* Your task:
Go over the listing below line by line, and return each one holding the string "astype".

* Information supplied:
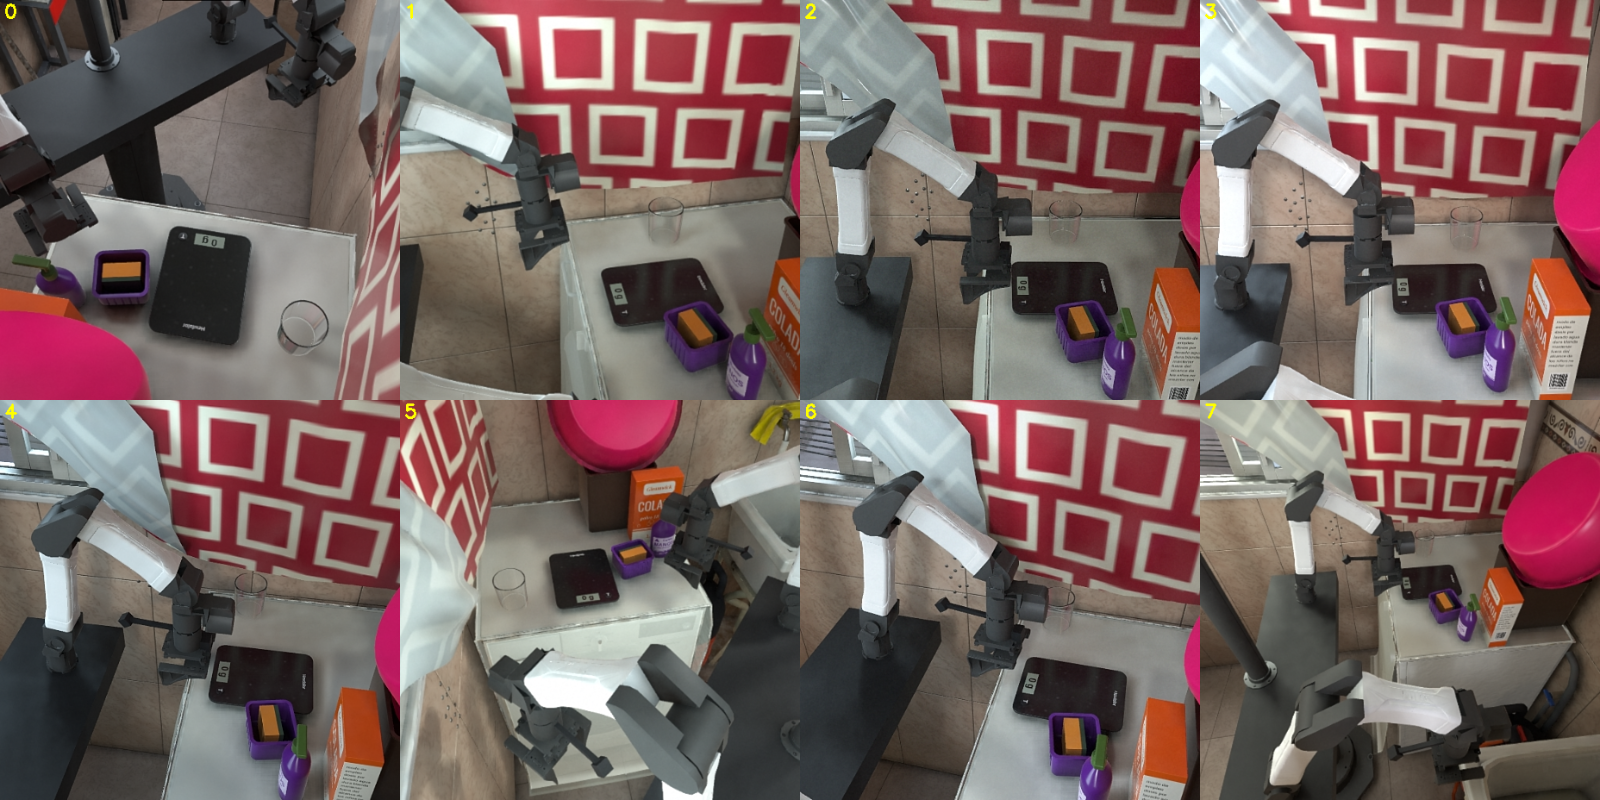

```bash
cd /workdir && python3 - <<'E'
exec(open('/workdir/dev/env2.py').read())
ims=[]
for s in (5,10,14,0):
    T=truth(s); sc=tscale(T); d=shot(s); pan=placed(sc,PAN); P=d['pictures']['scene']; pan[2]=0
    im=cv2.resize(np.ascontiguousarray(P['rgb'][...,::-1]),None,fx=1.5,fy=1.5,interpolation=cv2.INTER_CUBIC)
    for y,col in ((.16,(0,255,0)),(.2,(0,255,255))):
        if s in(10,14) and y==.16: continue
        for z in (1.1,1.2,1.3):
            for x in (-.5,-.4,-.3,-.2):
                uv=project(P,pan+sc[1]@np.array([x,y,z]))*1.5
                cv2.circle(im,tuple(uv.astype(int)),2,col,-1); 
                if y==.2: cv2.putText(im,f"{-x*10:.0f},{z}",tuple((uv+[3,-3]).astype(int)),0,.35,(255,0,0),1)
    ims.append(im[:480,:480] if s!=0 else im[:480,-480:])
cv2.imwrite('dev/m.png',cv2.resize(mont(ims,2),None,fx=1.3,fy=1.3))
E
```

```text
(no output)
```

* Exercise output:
                cv2.circle(im,tuple(uv.astype(int)),2,col,-1); 
                if y==.2: cv2.putText(im,f"{-x*10:.0f},{z}",tuple((uv+[3,-3]).astype(int)),0,.35,(255,0,0),1)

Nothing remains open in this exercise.